This is one of the tags lines I heard from the T-Mobile crew in Richmond, VA a few years back at VA Pride. At the time my cellular carrier was Verizon Wireless, and while I wasn’t really happy with their service, they had yet to screw over my bill and service to such a degree that I was ready to change carriers. 

It really wasn’t too long before that happened. Verizon Wireless was billing me for “background data” that I was unable to turn off and was told it was just something that happened because I wasn’t connected to wifi or some other form of internet all the time. 

So I switched to T-Mobile. 

I put a down-payment on two phones that were supposed to be “free”, but because I didn’t qualify for their free phones I had to pay upfront and they would “reimburse” me. Yeah, right. Some of the time I get the credits to my account like I’m supposed to and some of the time I don’t. It’s like a game of Russian roulette, except instead instead of a bullet I just got an elevated phone bill. The difference was only about $20 and while it was pretty annoying, it really wasn’t that bad of an issues. 

Then I had to spend some time in Arkansas. 

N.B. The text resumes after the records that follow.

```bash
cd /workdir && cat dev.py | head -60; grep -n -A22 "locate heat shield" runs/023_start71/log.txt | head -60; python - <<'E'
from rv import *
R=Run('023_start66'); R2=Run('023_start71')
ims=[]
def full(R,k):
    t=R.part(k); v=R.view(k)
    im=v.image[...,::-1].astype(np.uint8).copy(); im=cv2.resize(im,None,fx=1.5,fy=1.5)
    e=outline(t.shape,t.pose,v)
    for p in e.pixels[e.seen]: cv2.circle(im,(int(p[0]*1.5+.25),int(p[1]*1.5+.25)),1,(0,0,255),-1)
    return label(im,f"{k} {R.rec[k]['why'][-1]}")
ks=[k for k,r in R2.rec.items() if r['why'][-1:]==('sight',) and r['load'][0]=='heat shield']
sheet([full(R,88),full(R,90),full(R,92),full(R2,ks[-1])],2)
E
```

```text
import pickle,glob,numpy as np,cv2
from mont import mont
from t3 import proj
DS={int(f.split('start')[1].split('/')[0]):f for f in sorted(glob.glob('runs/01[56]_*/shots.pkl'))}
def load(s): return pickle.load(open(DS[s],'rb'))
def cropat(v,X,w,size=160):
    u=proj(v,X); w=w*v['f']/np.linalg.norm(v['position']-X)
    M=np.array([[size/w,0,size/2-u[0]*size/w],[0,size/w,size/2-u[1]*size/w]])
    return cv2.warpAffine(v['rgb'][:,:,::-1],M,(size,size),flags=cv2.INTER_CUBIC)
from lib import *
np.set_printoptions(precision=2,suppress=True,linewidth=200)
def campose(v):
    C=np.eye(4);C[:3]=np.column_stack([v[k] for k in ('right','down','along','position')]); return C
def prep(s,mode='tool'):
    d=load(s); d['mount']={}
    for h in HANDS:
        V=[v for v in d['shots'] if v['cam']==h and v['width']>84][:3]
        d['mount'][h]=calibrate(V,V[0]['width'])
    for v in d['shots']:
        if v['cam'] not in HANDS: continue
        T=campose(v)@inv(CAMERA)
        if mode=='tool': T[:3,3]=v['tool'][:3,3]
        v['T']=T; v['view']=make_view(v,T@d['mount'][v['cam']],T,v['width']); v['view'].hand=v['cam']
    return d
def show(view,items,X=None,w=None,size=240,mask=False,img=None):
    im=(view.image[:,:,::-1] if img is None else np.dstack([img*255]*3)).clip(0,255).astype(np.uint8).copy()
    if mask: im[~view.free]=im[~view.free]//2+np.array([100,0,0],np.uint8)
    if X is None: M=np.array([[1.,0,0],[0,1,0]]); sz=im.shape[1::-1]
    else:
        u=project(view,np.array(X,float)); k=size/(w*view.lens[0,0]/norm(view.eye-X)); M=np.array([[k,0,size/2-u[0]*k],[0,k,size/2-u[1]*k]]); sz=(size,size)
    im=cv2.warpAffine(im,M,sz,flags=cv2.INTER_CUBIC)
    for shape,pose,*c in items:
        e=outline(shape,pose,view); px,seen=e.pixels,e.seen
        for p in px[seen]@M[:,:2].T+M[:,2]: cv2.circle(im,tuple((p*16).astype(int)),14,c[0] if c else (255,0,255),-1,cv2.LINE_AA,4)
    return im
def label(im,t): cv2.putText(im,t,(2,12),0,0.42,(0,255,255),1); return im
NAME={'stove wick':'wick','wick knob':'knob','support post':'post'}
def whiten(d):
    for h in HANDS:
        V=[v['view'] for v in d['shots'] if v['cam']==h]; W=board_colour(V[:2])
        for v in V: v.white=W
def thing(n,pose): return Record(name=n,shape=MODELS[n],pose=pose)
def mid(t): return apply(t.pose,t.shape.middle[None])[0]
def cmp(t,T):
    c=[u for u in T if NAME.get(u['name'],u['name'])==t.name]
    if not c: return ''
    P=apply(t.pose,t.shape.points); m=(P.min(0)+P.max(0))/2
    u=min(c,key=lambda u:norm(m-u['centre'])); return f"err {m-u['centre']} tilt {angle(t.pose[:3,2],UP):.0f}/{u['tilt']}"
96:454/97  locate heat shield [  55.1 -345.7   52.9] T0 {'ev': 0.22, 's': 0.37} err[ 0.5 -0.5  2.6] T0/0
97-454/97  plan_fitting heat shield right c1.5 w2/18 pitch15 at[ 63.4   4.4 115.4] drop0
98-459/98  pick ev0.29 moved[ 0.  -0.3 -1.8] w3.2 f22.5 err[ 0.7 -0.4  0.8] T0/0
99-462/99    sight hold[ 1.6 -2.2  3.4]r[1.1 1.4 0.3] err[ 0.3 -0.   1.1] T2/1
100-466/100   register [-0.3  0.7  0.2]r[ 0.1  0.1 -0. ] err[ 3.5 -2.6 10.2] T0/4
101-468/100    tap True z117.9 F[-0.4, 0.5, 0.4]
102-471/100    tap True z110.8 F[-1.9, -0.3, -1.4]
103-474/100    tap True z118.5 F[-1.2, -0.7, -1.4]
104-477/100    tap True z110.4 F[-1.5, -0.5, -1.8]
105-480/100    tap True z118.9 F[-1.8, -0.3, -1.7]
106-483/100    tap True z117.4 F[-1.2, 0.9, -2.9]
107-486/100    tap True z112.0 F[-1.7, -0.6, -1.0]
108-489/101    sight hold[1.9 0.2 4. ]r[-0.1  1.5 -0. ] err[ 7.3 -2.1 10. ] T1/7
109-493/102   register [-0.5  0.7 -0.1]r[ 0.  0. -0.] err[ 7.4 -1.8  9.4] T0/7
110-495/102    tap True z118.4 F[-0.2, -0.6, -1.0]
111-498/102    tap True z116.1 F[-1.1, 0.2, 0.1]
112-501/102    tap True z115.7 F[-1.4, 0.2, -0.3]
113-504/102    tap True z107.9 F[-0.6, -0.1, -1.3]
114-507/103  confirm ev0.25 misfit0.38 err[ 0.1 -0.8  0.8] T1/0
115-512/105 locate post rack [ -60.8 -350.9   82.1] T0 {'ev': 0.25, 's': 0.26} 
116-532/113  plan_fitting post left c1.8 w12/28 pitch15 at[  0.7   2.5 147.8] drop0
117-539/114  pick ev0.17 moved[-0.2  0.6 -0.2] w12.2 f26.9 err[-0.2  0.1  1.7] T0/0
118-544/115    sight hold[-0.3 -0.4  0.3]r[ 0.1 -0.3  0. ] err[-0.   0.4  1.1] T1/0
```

In late September of 2016, we moved to Arkansas and in December we found ourselves in Springdale, Arkansas. While staying in Springdale we noticed that when we were not connected to Wi-Fi both my phone and my wife’s phone had absolutely no data service. We had full bars of 4G LTE signal according to both of our phones and we could make calls and text without an issues, just absolutely no data. Around December 21st after having dealt with this for over two weeks my wife called T-Mobile customer service and asked for tech support. In the end tech support diagnosed the issue as  problem with the cell tower near Springdale that our phones were using for service. We were told that the issue would be resolved within 72 hours and we would receive a callback when it was completed as well as be compensated for the fact that we were paying for data service and not receiving it. 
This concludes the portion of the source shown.